And so Richard and I took home a half of the best pomegranate we have ever tasted.

It was a revelation all around: if all the varieties grow like that one, that would mean you can never buy a truly ripe pomegranate because shipping split ones would be a nightmare.

Because here was the other thing new to us: the seeds just poured out. There was no effort to it. They just came. Wow. Cool!

At church I said something to Jean about growing mangos too and she exclaimed, “I tried three times! My brother sent me a Hayden.” Having grown up in Hawaii, she added wistfully, “I love Haydens.”
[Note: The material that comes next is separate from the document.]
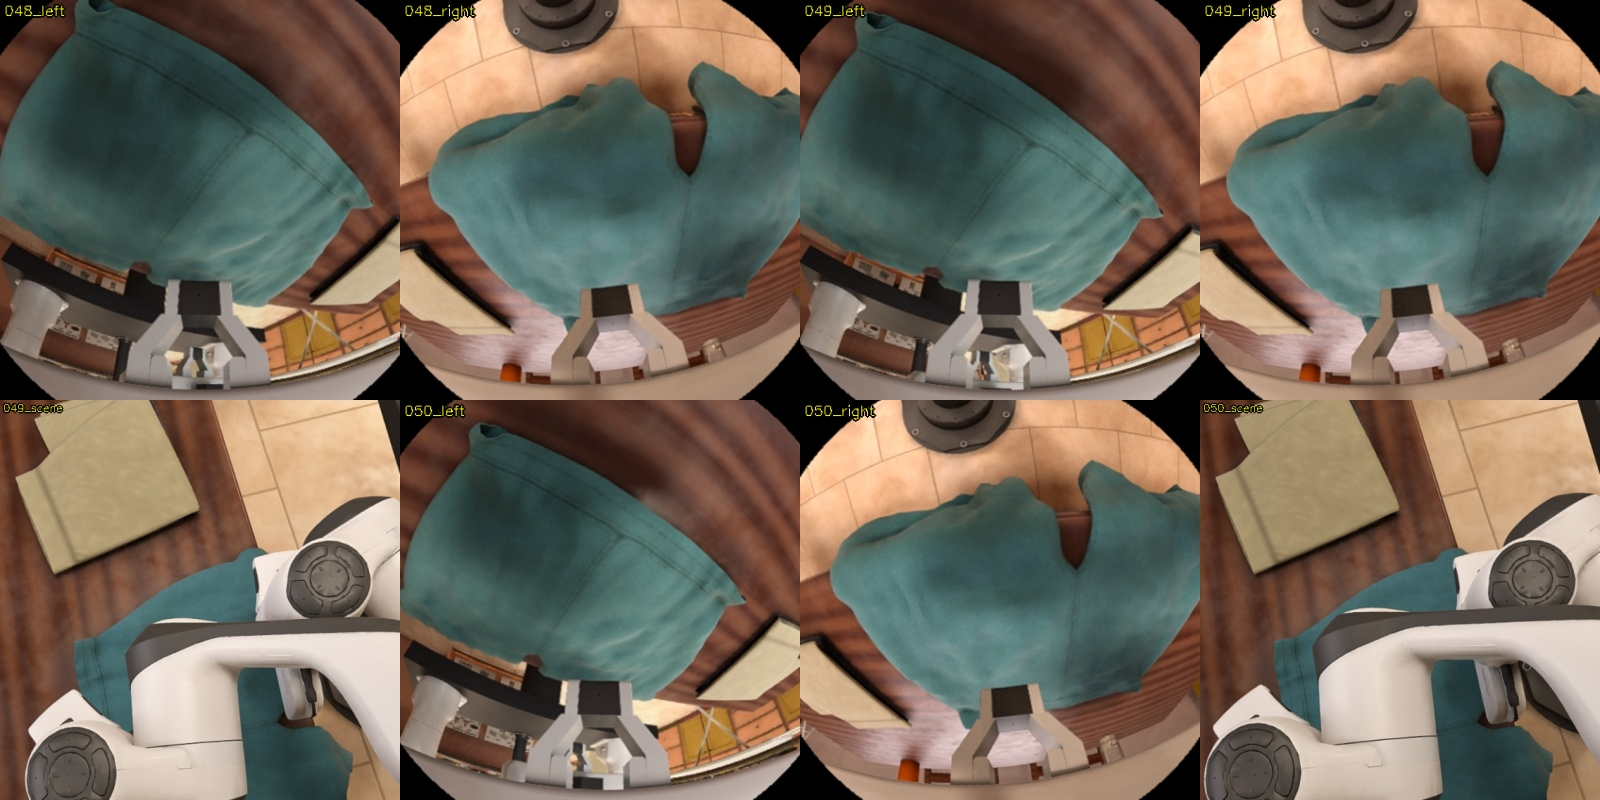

Turns out she had never heard of the Christmas lights trick for keeping the trees from freezing. (LEDs need not apply.) She was intrigued. She might need help with the planting but it looked to me like she was ready to go try again.

Jean is a Pearl Harbor survivor, a young adult coming out of church that day in time to look down the hillside to see the bombs falling below.
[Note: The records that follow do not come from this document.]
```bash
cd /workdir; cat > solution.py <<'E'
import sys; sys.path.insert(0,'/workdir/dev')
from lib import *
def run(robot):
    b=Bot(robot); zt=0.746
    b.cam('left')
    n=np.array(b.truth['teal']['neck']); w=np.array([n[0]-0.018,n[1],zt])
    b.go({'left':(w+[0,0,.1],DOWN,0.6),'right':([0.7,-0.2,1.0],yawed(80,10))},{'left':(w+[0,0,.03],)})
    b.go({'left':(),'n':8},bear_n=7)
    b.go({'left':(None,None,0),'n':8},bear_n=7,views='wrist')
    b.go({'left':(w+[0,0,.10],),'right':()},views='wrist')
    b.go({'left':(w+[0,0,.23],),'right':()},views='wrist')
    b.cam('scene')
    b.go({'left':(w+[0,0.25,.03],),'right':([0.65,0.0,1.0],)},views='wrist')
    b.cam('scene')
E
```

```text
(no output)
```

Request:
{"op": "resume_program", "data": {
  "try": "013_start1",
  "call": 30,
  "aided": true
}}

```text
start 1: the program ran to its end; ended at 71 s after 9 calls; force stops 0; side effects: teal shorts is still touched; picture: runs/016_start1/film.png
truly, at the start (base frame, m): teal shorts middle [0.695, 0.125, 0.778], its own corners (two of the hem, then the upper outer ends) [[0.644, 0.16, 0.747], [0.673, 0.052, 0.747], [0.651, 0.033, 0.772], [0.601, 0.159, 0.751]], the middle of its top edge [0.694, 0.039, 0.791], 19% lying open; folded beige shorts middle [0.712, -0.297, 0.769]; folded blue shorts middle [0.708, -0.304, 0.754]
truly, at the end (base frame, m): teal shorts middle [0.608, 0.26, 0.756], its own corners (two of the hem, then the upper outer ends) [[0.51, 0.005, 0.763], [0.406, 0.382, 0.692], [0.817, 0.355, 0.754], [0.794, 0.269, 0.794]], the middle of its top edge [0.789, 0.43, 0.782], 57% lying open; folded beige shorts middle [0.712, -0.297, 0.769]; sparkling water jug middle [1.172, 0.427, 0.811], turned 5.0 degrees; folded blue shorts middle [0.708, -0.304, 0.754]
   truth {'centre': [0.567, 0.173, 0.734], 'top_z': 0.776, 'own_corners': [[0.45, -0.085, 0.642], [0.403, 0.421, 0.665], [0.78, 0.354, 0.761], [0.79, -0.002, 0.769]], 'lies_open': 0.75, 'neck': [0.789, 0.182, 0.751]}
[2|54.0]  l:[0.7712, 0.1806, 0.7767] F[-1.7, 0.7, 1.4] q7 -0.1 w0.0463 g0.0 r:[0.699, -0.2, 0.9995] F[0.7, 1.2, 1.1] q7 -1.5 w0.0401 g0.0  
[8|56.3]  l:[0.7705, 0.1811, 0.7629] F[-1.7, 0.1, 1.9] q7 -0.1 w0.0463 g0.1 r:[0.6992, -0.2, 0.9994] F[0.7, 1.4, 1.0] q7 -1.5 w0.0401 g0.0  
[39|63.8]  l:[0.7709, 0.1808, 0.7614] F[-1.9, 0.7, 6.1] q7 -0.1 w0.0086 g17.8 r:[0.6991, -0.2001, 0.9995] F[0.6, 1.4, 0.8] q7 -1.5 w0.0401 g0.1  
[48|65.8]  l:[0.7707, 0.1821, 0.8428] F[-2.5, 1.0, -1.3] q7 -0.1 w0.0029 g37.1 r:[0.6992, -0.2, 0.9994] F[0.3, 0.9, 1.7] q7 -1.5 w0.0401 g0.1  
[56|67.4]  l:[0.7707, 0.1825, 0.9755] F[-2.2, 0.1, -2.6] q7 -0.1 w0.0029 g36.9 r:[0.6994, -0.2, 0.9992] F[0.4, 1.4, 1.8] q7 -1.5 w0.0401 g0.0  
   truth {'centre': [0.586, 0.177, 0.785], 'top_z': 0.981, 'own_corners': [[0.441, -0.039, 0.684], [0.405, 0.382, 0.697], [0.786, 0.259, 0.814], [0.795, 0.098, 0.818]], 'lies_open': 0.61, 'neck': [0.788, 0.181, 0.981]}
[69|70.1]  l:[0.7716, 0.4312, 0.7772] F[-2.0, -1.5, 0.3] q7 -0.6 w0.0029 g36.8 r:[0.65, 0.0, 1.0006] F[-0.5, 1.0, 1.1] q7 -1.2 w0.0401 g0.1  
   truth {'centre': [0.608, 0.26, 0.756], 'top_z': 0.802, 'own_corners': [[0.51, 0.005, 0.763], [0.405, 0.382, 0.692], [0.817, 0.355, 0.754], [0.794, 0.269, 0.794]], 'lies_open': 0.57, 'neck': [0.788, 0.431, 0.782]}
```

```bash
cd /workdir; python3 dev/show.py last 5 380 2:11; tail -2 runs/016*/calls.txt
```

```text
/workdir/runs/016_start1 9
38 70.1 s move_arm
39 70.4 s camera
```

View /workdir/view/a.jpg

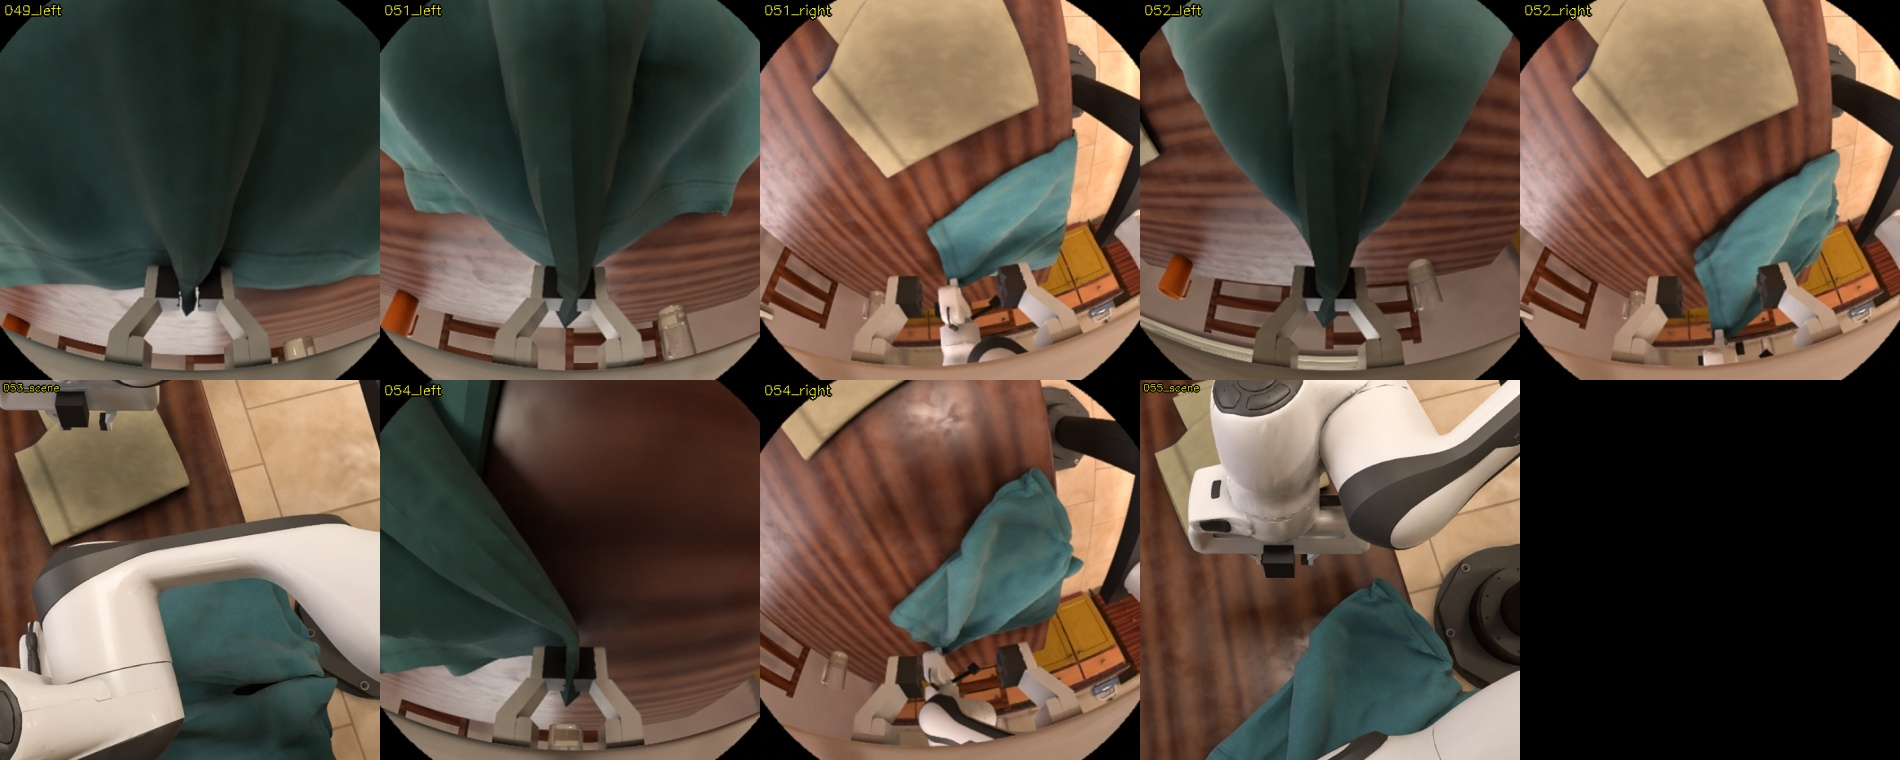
And she planted that pomegranate tree towards the future three years ago and she got to pick and to share that fruit.

I tell you, order her Hayden and my Alphonso, we will have mango-growing stories to swap, there’s no stopping her now.



Betsy’s Spencers
Thursday November 06th 2014, 11:07 pm
Filed under: Family,Food,Friends

An old classmate from long ago now lives near where we used to in New Hampshire. I was reminiscing over a fruit stand on Old Route 3 back in the ’80’s and their Spencer apples–the best apples ever, and a variety I’d never found since we’d moved to California.

A box showed up on our doorstep today. …Betsy! Thank you!

Just look at those fingers barely showing around that Spencer.

There are a couple other types for us to taste test to see if the real thing matched the memories and how they compared to, say, Honeycrisps. Dunno–because I waited till Richard got home so that that first taste would be a shared experience and then we polished off a Spencer each.

Managed to get a little dinner in, too.



Coming Full Circle
Wednesday October 29th 2014, 10:06 pm
Filed under: Food,Friends,LYS

There was one summer evening at Purlescence probably two years ago where Sandi and Kaye had a big bowl of huge strawberries set out for the nibbling. They belonged to an organic farmshare and it was the peak of the season.

Those strawberries tasted like the ones my family drove an hour to a pick-your-own place near Camp David to get when I was growing up–and nothing like the grocery store’s. Wow. I went home and looked their supplier up and the demand was greater than the supply; new customers were not being accepted.

Saw something today and finally went looking again.

I’d wanted for a long time to know what a heritage-variety Spitzenberg apple tastes like; I’m not going to plant a tree that’s a question mark.

Our first Full Circle box comes next week. Spitzenbergs will be in it. I can’t wait.

p.s. Hat, finished, scarf, finished, baby dress, finished, baby blanket, finished. Happy Aftober!



Pom and circumstance
Monday October 20th 2014, 10:01 pm
Filed under: Food,Garden

As I look through the fall nursery offerings…

A hawk sighting today. A smattering–I like that word, it sounds just like it and it lasted only slightly longer than saying it–of rain.

And a viral video about the way to open a pomegranate.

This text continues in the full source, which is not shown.